Hij ziet in dankbaarheid om. “Ik heb steeds geluk met de mensen die me omringen. Vroeger Willeke, nu Erna, mijn twee zoons. Zakelijk leider Cees Debets stond me toe om als een kunstenaar op zolder te kunnen zijn, van Willy Smits mocht ik ongegeneerd naar buiten kijken. Uit die laatste dromerij is de samenwerking met het Residentie Orkest voortgekomen: In de Nesten, De Jonge Matthaus, en, nog onlangs, De Vuurvogel”. Die laatste voorstelling was trouwens zijn laatste première in dienst van Stella. “De Anton Philipszaal was afgeladen en na afloop mooie reacties.
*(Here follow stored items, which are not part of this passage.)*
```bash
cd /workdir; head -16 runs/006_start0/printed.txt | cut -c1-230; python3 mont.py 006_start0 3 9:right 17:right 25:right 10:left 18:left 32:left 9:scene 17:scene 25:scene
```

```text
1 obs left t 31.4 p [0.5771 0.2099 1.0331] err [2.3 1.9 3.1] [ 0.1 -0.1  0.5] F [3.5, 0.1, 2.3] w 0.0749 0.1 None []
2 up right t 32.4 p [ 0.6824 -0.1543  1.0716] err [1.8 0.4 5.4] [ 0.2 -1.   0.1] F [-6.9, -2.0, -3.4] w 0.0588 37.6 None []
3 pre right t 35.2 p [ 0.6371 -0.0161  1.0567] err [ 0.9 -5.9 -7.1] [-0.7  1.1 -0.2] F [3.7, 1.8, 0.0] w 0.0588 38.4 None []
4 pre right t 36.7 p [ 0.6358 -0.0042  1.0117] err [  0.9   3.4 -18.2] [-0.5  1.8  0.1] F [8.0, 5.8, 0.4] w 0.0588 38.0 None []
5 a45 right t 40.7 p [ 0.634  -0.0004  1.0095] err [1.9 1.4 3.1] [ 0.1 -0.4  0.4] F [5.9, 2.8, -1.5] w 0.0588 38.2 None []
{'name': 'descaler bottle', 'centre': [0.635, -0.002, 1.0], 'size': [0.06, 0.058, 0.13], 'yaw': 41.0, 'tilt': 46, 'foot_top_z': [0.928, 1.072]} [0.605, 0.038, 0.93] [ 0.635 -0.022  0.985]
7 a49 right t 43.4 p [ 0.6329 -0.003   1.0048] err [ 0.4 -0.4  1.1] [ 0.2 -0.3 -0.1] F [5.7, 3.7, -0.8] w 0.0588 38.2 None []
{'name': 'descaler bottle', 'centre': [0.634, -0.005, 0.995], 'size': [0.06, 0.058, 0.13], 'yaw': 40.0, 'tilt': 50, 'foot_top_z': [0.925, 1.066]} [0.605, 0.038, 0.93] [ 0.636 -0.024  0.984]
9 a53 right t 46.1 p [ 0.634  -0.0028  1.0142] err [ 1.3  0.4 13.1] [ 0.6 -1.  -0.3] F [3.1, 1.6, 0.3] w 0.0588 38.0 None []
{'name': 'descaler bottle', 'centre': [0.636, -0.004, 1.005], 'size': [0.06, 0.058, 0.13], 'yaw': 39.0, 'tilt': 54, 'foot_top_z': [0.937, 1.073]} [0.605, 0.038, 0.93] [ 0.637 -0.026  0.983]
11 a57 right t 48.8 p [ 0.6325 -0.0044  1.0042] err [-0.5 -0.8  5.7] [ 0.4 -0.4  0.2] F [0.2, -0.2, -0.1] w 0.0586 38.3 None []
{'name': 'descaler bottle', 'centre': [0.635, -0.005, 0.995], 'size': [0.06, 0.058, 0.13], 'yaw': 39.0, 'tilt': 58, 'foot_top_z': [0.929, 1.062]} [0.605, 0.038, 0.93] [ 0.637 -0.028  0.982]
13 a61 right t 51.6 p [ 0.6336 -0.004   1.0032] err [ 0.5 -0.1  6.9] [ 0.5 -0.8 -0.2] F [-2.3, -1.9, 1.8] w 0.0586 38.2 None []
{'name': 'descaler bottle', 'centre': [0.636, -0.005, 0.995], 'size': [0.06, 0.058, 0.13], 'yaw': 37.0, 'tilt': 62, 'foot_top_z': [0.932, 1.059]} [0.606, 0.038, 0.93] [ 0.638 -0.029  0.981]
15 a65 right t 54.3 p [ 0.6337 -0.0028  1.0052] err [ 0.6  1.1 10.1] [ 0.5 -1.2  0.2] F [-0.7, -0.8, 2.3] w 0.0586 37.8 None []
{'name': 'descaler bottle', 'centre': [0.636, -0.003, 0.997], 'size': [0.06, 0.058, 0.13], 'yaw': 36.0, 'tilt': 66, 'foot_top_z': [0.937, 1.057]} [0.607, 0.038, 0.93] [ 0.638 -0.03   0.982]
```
Opspelende emoties? Daar had ik nauwelijks last van. Ik ben op zulke momenten primair op de voorstelling gericht. Misschien komen de emoties later nog om de hoek kijken”.
Juist terwijl zijn gezelschap zogezegd kopje onder ging besloot het gemeentebestuur van Den Haag tot de nieuwbouw van een slordige 180 miljoen euro kostend theatercomplex aan het Spui. “Ik vind het mooi dat de stad ambities durft uit te spreken en die ter hand te nemen. Het kost inderdaad wat, maar dan heb je ook wat”. Ook de kandidaatstelling van Den Haag tot Culturele Hoofdstad omarmt hij van ganser harte. “Zo ontstaat meer reuring in de stad, bovendien kan het voornemen dienen om nieuwe plannen uit te lokken. Het Spuiforum is daar straks wellicht een voorbeeld van”.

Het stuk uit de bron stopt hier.